The cache key is the value sent to Cloudflare Cache. Layeron derives it from:

  • The request URL with sorted query parameters.
  • The HTTP method.
  • The instance namespace.
  • The configured vary headers and their request values.
Terminal window
const key = apiCache.key(request, {
vary: ["accept-language"],
})

Tags are invalidation metadata. They are stored with written entries and used by purge({ tags }).

ttlSeconds controls the fresh lifetime for written responses:

Terminal window
const apiCache = cache({
name: "public-api",
ttlSeconds: 120,
})

You can override the TTL per write:

Terminal window
await apiCache.put(request, response.clone(), {
ttlSeconds: 30,
})

Layeron writes a Cache-Control header for Cloudflare Cache using this TTL.

staleWhileRevalidateSeconds adds a stale serving window:

Terminal window
const apiCache = cache({
name: "public-api",
ttlSeconds: 60,
staleWhileRevalidateSeconds: 30,
})

This maps to the response Cache-Control header so Cloudflare Cache can serve a recent stale response while revalidation work runs.

vary controls which request headers become part of the key:

Terminal window
const apiCache = cache({
name: "localized-content",
vary: ["accept-language"],
})

Good vary dimensions are stable and low-cardinality. Common examples include accept-language, accept, and a small tenant header controlled by your app.

Tags group written entries for invalidation:

Terminal window
await apiCache.put(request, response.clone(), {
tags: ["products", "product:123"],
})
await apiCache.purge({
tags: ["product:123"],
})

Use broad tags for list pages and precise tags for detail pages. A product detail response might carry both products and product:123.

Route rules declare cache policy for routes:

Terminal window
cache({
name: "public-api",
rules: [{
name: "products",
path: "/api/products",
methods: ["GET"],
ttlSeconds: 60,
tags: ["products"],
bypass: {
query: ["preview"],
headers: ["x-cache-bypass"],
},
}],
})

Rules are metadata Layeron can compile into runtime policy and dashboard surfaces.

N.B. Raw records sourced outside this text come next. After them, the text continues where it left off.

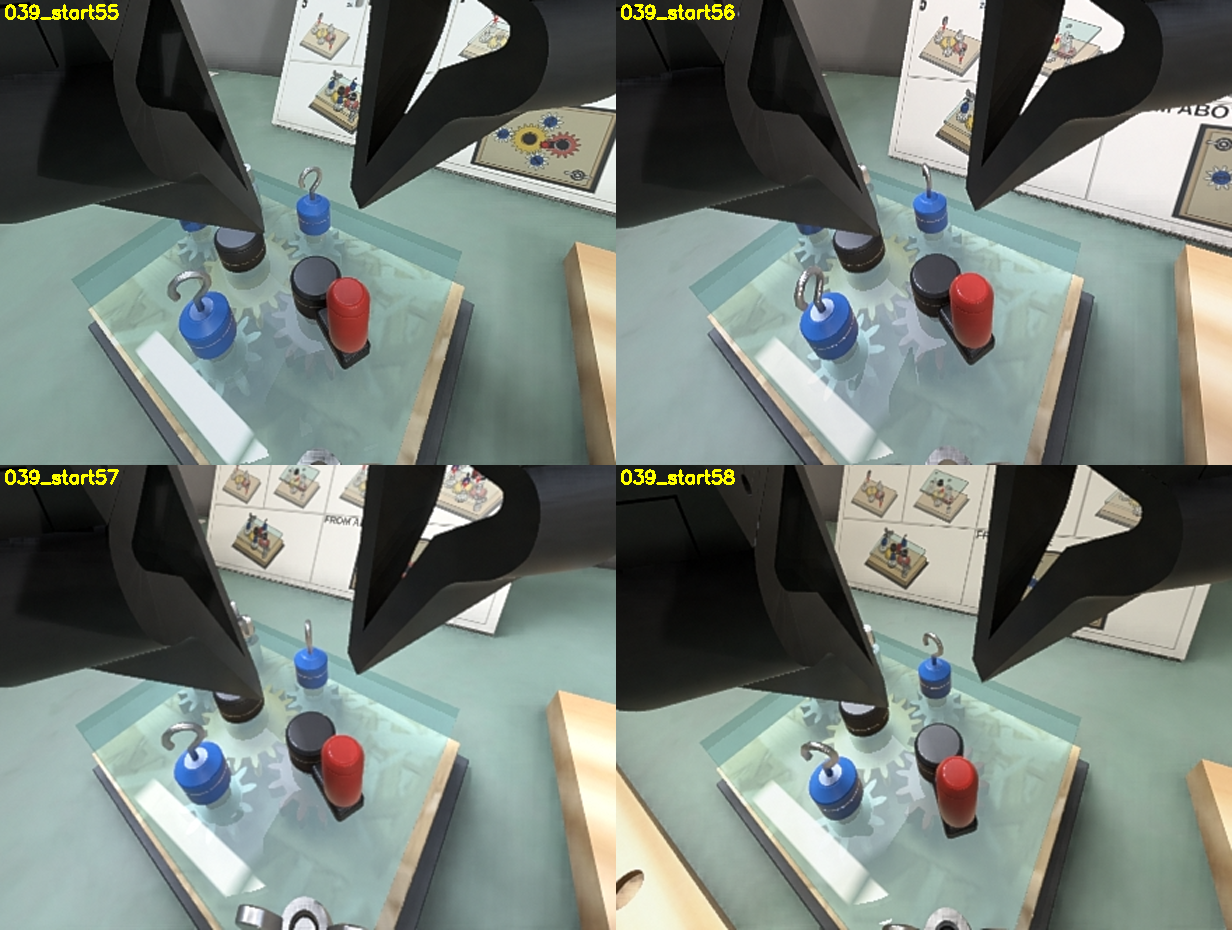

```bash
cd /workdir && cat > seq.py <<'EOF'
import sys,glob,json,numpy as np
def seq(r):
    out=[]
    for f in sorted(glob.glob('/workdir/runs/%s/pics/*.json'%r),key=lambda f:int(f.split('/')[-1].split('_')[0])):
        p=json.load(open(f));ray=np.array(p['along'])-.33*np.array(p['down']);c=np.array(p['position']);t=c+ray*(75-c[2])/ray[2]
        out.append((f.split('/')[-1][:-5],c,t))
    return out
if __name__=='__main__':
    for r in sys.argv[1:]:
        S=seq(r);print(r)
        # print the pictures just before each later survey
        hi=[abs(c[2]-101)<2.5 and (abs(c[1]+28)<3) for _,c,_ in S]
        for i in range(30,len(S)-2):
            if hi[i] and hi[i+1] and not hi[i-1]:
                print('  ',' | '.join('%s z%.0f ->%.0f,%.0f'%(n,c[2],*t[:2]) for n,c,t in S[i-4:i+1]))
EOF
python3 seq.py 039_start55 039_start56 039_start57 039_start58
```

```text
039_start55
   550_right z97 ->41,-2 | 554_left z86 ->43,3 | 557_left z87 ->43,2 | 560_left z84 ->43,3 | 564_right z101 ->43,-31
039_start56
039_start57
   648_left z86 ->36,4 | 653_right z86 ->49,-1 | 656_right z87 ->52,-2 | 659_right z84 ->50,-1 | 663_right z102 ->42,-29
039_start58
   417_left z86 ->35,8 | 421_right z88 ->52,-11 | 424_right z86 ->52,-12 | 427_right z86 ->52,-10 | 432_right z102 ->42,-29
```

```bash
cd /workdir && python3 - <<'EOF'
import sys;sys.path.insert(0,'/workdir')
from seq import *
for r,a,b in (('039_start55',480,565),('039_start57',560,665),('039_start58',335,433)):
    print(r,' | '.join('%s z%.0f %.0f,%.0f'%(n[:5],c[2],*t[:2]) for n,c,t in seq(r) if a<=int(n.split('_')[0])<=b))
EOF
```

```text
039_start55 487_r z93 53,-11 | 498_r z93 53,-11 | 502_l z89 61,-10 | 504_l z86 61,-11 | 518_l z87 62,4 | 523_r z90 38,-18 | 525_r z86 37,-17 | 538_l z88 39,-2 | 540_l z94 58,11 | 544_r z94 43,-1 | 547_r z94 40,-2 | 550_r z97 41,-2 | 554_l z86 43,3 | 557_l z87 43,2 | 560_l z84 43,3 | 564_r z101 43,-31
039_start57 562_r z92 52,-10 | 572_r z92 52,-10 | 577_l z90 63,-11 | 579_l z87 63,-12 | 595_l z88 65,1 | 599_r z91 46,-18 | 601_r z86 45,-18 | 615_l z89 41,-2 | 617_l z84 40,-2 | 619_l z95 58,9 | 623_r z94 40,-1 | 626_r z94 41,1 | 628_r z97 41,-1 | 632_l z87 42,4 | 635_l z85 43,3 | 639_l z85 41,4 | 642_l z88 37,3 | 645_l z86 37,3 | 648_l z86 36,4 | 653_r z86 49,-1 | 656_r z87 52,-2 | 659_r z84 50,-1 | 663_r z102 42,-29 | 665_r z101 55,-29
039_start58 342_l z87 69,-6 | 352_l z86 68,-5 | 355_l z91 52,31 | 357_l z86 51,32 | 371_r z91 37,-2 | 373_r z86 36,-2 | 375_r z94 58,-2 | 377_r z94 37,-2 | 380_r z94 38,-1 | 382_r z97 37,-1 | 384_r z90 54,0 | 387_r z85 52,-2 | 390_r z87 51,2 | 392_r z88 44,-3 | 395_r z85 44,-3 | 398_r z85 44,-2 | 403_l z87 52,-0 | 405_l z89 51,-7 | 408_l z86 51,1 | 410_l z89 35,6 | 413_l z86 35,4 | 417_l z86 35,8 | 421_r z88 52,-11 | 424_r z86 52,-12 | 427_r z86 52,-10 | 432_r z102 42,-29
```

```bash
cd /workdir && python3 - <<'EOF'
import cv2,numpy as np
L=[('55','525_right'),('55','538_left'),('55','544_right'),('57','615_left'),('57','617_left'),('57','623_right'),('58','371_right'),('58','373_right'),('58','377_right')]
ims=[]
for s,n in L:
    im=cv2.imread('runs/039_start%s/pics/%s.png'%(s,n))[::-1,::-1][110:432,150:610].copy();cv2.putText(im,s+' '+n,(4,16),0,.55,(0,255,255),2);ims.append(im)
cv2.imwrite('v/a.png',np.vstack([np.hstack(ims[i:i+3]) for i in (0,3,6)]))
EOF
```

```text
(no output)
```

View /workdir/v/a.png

Manual route code can still call match, put, delete, purge, and stats.

Cache stores hot responses in Cloudflare Cache. Product metadata is persisted through the Layeron Database product:

DataPurpose
KeysTrack cached request keys for prefix and request purges.
TagsMap tags to cached keys for tag purges.
EventsRecord puts, deletes, and purges for diagnostics.
StatsCount hits, misses, puts, deletes, and purges.

The Database product boundary keeps Cache independent from direct D1 usage while preserving Layeron’s resource graph and product Worker model.